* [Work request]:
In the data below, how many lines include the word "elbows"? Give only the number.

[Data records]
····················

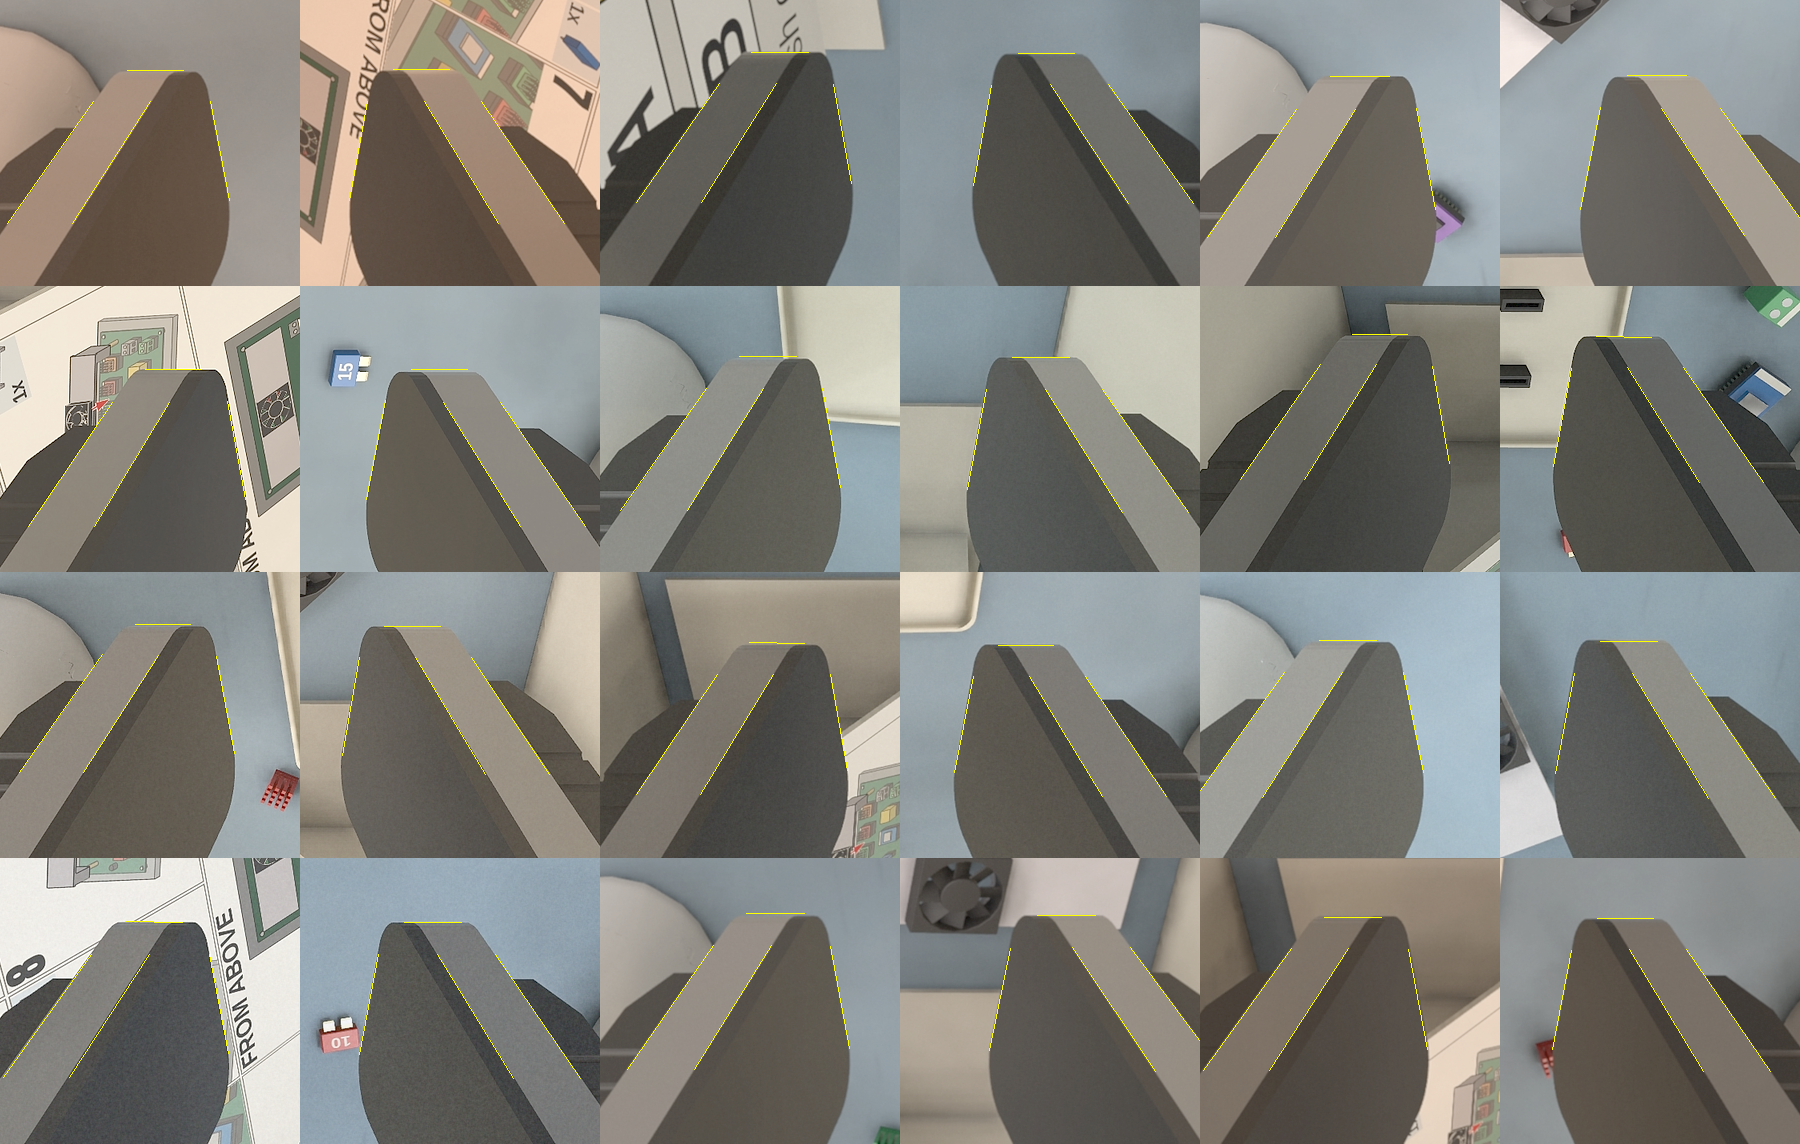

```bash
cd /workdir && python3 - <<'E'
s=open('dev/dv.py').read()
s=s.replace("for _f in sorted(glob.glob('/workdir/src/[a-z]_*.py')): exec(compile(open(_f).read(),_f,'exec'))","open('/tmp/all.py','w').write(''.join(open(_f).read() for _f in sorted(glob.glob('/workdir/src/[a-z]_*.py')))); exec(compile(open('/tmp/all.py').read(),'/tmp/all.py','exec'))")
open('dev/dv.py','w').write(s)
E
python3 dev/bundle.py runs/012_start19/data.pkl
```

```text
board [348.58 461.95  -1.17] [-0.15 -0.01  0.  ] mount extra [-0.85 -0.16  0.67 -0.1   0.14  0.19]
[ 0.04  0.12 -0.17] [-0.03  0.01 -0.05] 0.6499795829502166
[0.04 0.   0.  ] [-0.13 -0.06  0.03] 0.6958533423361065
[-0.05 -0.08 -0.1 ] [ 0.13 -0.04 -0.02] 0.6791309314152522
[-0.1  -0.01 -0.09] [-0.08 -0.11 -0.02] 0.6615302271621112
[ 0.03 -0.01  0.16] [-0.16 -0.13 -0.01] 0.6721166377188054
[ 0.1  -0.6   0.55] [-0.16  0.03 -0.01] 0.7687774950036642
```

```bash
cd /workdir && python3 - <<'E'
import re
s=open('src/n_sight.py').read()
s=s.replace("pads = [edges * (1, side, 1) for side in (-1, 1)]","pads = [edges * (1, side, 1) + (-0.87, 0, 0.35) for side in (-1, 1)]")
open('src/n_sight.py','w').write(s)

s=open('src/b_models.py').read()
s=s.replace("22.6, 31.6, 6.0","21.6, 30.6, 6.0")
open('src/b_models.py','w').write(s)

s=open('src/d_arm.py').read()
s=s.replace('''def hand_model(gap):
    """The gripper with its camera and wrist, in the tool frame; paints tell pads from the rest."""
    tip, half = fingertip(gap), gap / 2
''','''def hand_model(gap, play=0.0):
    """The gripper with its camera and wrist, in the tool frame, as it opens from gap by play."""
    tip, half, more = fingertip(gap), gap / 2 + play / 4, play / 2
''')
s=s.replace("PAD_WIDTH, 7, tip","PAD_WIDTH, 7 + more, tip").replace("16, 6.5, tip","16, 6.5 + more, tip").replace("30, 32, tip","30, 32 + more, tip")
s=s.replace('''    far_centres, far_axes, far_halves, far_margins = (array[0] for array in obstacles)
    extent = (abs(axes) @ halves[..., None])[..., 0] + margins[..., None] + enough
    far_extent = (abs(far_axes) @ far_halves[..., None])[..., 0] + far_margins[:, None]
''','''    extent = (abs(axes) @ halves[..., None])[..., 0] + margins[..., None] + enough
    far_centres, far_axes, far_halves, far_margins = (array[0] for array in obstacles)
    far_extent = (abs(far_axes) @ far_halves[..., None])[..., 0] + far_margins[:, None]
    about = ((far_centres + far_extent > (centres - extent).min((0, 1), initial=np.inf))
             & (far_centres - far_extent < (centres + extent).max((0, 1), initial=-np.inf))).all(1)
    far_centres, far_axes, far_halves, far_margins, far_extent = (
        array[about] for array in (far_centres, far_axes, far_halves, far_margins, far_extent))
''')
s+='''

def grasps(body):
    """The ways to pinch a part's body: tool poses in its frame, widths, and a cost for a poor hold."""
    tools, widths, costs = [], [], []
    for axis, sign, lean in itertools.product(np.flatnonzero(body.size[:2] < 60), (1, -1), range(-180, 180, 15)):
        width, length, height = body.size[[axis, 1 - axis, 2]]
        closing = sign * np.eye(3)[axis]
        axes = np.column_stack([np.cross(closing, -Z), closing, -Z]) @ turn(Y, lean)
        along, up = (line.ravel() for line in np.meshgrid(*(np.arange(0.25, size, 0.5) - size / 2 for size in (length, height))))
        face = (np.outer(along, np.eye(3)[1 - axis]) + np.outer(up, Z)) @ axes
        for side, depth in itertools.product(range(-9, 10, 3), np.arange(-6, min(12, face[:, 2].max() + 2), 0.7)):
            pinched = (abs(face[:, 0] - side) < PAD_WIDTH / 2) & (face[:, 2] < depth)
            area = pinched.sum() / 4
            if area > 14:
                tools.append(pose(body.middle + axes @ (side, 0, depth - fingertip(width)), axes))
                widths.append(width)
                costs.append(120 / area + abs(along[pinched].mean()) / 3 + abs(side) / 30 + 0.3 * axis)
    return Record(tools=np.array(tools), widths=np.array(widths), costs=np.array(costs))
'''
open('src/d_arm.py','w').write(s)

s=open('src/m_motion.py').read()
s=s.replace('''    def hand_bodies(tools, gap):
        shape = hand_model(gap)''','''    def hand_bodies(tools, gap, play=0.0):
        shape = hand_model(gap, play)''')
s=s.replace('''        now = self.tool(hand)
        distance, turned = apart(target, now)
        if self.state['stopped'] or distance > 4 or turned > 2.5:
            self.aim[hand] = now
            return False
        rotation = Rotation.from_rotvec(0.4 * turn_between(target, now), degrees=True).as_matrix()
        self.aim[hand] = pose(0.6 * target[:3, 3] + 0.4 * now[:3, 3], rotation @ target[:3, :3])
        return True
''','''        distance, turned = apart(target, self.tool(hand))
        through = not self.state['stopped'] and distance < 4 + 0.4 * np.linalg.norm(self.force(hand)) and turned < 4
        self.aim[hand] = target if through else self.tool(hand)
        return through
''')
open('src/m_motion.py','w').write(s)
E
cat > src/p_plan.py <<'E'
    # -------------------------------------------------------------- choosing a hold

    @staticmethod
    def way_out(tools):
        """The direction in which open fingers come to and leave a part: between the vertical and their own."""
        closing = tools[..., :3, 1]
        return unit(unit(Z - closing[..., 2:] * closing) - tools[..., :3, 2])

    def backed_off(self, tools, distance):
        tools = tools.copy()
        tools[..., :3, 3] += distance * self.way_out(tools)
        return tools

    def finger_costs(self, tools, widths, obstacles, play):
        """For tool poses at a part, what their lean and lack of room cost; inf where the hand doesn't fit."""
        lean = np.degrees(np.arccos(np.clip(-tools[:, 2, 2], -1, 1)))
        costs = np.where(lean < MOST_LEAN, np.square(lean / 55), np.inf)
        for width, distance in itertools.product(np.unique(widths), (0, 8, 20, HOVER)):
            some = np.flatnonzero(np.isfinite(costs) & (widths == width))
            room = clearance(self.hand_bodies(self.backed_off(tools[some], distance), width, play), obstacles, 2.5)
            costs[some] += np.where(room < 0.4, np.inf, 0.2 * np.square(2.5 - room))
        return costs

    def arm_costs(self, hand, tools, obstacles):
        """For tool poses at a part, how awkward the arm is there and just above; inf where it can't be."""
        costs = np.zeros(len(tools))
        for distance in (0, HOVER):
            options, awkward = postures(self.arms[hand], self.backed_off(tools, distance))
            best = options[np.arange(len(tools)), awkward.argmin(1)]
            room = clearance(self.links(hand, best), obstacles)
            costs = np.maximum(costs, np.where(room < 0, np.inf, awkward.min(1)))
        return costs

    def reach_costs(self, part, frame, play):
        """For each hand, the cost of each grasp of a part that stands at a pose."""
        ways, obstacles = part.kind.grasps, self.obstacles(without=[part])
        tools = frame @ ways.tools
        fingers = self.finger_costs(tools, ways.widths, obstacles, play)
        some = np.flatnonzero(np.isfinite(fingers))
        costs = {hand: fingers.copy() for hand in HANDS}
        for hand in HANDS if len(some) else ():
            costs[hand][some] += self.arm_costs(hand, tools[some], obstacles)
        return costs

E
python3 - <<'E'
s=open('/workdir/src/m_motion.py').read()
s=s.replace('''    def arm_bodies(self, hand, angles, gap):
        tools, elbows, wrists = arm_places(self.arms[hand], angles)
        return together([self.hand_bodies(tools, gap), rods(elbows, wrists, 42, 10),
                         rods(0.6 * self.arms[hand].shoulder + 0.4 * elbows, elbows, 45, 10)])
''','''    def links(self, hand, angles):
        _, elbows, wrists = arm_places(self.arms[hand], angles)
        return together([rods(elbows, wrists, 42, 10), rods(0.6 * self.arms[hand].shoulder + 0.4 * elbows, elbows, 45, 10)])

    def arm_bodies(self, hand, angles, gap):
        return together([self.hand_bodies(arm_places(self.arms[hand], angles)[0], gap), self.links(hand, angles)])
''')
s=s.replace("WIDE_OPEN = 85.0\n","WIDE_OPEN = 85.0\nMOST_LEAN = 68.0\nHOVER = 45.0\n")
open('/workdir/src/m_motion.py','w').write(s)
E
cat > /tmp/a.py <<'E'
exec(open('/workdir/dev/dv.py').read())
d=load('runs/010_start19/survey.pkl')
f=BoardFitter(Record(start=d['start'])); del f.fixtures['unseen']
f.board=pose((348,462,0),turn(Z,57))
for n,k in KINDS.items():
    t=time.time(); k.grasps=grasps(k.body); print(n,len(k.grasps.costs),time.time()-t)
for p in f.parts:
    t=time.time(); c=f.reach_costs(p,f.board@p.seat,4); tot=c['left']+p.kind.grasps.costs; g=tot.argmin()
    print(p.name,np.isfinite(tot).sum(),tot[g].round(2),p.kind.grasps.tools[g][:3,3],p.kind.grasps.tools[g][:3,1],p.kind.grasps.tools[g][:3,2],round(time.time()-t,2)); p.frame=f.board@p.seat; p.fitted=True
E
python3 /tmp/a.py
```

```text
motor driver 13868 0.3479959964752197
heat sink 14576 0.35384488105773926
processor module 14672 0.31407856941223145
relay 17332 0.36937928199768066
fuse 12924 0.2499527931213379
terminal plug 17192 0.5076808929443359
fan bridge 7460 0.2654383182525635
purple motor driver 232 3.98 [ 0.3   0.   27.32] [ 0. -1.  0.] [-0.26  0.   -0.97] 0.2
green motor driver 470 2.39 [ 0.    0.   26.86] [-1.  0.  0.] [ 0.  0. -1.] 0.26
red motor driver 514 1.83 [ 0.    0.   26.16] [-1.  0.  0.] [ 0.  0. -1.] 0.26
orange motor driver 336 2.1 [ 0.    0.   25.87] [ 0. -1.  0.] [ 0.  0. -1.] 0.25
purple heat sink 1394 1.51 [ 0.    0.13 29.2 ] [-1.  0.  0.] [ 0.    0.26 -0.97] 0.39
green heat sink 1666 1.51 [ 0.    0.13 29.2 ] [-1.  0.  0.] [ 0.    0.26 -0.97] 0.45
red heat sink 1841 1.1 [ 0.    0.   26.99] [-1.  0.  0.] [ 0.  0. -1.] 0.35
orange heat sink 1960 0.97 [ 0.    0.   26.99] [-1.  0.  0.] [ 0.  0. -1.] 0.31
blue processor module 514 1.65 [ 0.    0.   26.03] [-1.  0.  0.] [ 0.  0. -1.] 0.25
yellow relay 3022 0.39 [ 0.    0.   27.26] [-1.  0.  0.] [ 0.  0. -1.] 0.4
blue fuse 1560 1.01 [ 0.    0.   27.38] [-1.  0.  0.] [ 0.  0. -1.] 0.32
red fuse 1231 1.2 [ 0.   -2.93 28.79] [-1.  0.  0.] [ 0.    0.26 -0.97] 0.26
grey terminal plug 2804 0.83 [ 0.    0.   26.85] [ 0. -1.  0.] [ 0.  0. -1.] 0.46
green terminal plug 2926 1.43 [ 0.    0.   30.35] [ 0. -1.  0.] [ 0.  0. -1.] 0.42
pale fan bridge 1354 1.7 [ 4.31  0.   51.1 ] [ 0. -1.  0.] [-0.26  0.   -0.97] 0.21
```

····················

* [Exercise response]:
5